Wednesday, 22 May 2019

Biogen acquires Schizophrenia investigational drug candidate form Pfizer

16 March 2018 | News

The purchase will include an upfront payment of $75 million with up to $515 million in additional development and commercialization milestone payments

Biogen recently announced that it has inked an agreement to acquire investigational candidate for schizophrenia from Pfizer.
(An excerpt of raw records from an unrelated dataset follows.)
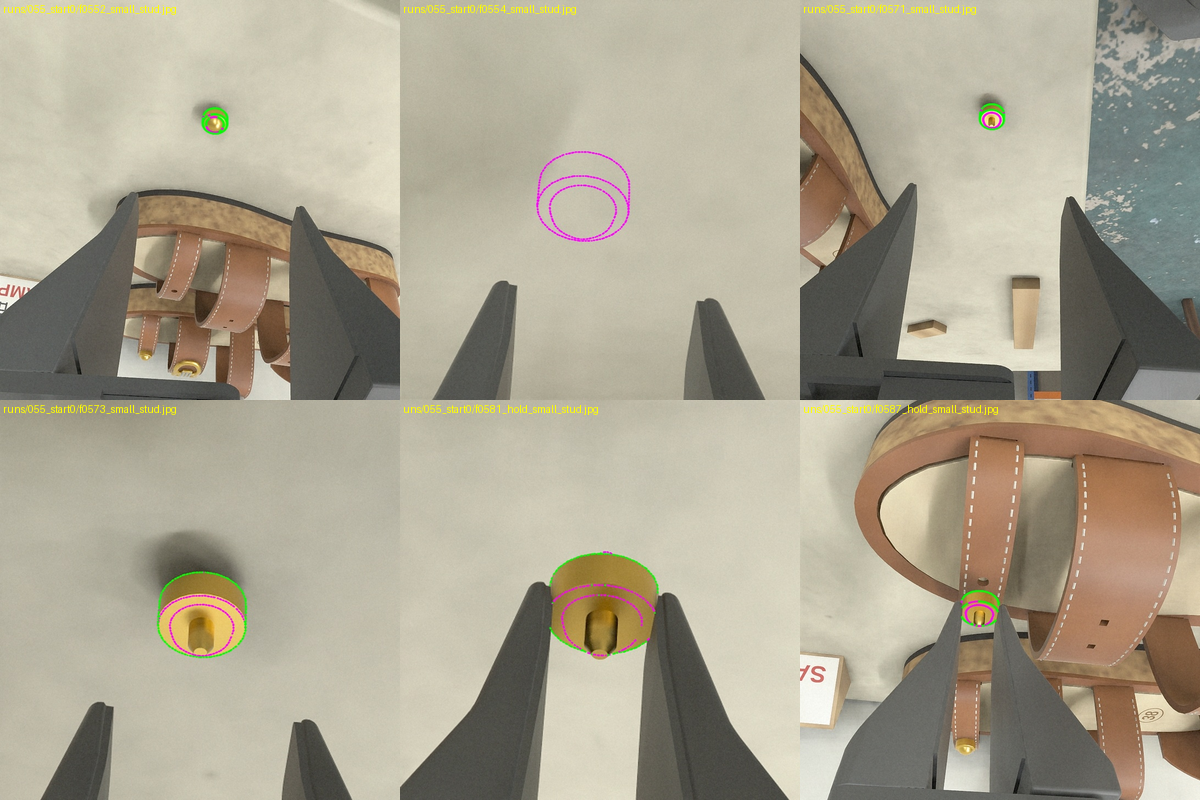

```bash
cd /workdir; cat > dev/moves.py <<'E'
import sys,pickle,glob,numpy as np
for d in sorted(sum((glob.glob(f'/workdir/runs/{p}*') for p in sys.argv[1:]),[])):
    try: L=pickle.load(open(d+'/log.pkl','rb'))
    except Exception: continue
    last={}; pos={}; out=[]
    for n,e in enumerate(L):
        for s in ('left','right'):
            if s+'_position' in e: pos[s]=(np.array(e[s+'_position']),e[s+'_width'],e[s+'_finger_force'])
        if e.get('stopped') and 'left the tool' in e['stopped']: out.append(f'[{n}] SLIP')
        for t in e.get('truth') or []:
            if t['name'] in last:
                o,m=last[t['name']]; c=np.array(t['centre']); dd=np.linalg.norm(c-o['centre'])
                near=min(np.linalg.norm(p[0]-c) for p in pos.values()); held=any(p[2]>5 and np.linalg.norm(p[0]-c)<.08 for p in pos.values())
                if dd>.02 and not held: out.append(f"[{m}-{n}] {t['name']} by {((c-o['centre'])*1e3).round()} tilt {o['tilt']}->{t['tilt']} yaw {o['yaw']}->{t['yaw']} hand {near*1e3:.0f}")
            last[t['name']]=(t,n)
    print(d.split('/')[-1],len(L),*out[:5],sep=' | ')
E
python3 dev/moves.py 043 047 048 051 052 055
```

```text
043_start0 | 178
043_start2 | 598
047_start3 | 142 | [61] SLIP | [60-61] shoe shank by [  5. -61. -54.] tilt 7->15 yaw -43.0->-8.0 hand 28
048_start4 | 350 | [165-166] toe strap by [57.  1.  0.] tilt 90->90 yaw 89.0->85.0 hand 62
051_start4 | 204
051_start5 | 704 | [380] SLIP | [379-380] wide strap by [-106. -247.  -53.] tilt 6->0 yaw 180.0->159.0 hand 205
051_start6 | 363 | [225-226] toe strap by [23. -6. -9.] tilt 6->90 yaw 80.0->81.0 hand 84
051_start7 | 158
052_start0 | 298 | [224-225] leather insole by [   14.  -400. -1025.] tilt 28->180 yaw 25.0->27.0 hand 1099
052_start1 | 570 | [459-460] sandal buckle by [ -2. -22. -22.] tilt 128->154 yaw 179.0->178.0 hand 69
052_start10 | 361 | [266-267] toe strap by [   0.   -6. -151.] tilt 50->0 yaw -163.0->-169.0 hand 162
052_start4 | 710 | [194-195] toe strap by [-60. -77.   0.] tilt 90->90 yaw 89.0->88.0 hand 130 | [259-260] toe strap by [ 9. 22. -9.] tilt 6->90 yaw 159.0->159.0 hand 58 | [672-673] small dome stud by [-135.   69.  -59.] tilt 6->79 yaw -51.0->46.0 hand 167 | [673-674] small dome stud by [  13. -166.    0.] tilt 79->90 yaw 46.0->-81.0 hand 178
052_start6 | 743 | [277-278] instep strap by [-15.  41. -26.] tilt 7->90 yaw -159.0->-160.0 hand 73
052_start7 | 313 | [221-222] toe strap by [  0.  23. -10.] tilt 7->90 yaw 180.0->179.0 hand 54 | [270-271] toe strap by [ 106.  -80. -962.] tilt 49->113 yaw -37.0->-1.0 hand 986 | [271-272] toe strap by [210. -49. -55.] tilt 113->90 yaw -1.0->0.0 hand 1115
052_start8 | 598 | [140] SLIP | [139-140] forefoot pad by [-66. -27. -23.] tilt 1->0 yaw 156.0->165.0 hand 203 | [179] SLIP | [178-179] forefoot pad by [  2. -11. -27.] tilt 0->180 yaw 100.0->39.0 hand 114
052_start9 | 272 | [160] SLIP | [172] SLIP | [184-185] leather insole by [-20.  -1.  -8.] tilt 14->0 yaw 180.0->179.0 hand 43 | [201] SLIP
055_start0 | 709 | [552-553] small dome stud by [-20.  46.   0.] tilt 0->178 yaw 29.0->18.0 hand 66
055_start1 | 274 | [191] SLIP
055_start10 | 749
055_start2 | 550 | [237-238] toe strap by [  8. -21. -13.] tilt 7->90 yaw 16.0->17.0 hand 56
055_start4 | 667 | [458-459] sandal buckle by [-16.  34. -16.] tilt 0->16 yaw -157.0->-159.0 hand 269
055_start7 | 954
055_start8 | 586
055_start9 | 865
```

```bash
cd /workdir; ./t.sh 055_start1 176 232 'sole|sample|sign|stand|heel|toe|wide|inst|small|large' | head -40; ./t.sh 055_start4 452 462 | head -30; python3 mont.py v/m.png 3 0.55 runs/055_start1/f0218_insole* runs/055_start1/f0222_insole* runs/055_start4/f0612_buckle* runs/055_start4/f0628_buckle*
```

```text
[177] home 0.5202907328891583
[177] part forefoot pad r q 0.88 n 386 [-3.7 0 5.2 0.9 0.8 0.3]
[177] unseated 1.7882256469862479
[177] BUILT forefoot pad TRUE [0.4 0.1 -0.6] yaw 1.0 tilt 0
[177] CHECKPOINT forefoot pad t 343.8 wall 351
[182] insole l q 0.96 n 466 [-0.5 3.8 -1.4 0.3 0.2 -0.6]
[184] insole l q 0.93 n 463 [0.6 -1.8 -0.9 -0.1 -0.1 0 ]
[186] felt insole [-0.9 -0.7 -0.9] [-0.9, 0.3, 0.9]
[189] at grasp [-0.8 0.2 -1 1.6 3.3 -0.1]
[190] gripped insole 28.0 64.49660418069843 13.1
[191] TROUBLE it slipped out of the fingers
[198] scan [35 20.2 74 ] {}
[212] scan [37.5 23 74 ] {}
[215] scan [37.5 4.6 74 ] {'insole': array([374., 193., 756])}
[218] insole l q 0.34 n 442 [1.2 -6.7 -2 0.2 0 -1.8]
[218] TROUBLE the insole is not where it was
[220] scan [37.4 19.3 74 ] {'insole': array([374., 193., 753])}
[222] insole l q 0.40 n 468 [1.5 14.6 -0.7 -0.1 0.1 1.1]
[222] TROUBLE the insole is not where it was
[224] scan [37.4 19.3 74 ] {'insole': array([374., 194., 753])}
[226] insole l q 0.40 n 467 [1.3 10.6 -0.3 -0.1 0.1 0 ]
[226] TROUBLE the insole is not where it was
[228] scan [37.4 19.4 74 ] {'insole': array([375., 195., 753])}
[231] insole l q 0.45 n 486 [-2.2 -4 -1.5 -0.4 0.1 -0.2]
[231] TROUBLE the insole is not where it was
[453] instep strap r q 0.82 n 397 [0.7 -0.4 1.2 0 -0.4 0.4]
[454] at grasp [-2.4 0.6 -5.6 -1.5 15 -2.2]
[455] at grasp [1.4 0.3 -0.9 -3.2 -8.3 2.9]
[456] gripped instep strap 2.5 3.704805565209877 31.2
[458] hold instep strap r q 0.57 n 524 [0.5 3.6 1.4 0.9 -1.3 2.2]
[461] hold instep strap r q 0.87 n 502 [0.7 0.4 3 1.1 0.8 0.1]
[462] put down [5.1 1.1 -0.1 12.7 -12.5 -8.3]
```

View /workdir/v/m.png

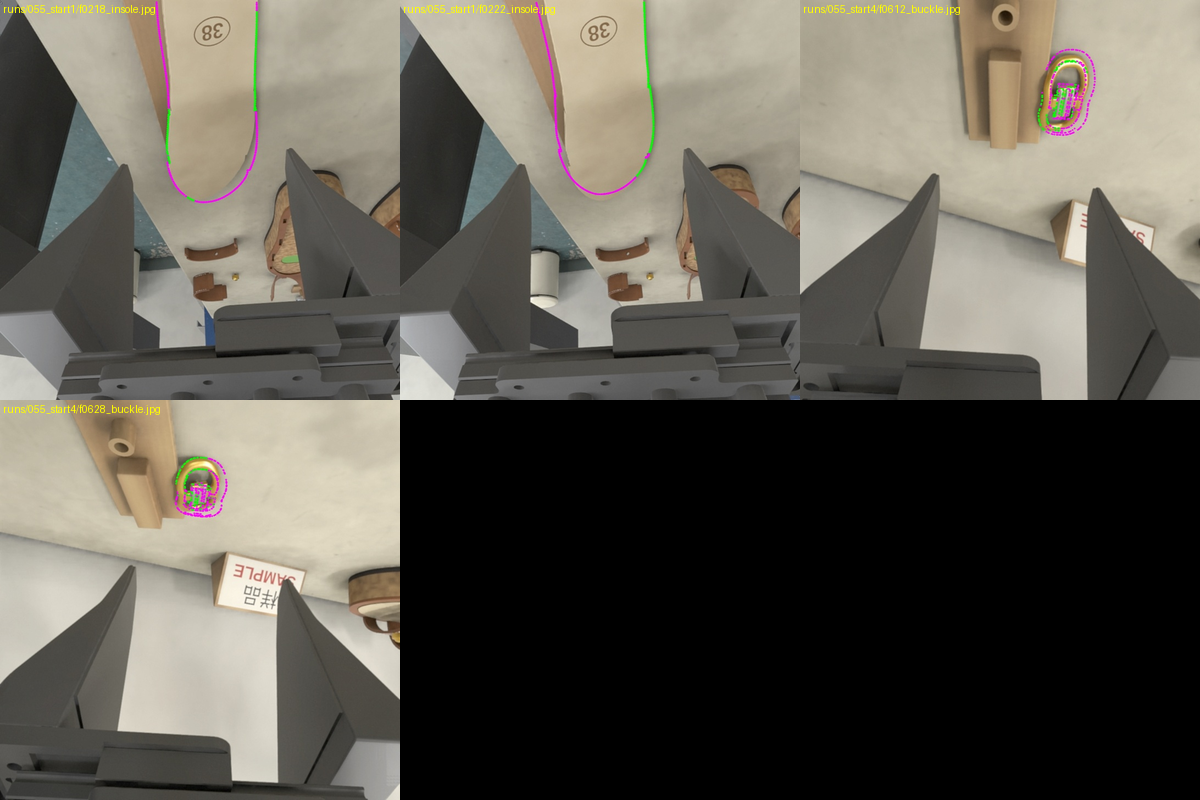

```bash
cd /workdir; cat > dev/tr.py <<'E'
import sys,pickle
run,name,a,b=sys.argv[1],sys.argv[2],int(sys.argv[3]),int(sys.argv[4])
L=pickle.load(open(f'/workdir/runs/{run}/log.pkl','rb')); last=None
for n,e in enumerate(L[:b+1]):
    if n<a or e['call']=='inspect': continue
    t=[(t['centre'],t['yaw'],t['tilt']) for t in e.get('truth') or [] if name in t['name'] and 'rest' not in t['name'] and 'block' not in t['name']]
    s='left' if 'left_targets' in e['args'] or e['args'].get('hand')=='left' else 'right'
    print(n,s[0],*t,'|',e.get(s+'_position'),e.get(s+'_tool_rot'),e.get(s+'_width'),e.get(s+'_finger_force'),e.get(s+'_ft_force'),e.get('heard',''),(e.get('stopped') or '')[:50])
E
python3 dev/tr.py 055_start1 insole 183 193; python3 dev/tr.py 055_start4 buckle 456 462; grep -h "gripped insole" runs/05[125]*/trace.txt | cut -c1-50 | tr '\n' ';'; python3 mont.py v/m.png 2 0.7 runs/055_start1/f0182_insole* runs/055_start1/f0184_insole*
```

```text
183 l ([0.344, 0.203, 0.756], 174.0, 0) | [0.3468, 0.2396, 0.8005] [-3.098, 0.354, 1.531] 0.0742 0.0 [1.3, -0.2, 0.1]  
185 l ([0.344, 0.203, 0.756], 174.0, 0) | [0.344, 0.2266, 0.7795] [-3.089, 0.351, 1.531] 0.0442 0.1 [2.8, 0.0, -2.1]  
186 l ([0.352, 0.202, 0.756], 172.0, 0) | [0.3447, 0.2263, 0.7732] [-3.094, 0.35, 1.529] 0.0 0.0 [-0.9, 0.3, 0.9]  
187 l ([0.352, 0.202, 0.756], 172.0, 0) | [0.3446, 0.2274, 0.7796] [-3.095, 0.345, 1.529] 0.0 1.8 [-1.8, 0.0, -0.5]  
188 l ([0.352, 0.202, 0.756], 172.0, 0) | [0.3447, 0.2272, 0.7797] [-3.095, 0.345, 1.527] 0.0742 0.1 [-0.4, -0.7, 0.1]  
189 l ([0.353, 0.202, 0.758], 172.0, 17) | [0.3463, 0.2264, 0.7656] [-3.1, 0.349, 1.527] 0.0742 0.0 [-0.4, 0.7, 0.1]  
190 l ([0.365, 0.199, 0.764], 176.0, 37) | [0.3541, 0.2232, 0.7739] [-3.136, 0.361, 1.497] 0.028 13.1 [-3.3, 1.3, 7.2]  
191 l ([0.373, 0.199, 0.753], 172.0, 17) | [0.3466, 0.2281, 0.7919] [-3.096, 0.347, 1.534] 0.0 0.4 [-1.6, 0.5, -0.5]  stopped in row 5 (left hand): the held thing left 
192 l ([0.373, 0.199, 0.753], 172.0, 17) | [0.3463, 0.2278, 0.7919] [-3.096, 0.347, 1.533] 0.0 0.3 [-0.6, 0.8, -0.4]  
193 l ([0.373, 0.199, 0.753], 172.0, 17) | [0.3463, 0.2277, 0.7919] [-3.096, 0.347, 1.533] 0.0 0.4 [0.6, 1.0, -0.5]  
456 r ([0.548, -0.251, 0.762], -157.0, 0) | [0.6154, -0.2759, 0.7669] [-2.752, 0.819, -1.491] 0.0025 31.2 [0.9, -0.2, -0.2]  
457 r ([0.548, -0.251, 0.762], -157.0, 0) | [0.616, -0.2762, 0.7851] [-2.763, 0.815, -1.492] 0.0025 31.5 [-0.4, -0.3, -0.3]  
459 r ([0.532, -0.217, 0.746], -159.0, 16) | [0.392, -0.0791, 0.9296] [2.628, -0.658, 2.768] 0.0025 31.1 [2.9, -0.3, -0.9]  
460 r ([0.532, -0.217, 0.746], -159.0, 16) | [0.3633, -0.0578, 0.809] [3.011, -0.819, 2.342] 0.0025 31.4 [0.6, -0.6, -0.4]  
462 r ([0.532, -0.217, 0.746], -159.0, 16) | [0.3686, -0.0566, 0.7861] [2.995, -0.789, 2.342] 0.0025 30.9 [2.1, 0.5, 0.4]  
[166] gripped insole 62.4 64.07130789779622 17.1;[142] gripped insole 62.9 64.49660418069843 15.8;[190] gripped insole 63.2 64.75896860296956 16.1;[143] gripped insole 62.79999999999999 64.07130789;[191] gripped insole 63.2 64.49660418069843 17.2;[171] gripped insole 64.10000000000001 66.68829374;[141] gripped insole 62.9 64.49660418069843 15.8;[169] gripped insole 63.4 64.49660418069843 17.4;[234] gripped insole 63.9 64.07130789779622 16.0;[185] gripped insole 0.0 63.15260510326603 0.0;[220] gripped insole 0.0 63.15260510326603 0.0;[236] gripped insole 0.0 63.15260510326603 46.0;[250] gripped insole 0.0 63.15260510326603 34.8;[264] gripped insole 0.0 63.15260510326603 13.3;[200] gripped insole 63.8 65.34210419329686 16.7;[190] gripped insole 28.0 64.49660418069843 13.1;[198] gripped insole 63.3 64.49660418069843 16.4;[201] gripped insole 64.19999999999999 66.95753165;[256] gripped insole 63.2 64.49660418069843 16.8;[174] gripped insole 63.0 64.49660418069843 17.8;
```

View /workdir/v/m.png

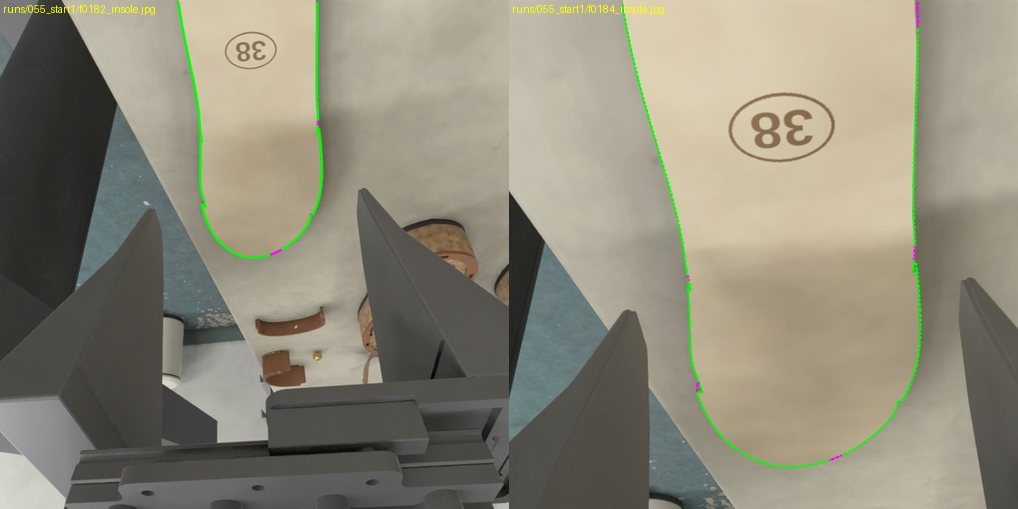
The drug candidate is a first-in-class, Phase 2b ready AMPA receptor potentiator for cognitive impairment associated with schizophrenia (CIAS).

The purchase will include an upfront payment of $75 million with up to $515 million in additional development and commercialization milestone payments, as well as tiered royalties in the low to mid-teen percentages.

AMPA receptors mediate fast excitatory synaptic transmission in the central nervous system, a process which can be disrupted in a number of neurological and psychiatric diseases, including schizophrenia. Biogen aims to initiate a Phase 2b trial in the second half of 2018.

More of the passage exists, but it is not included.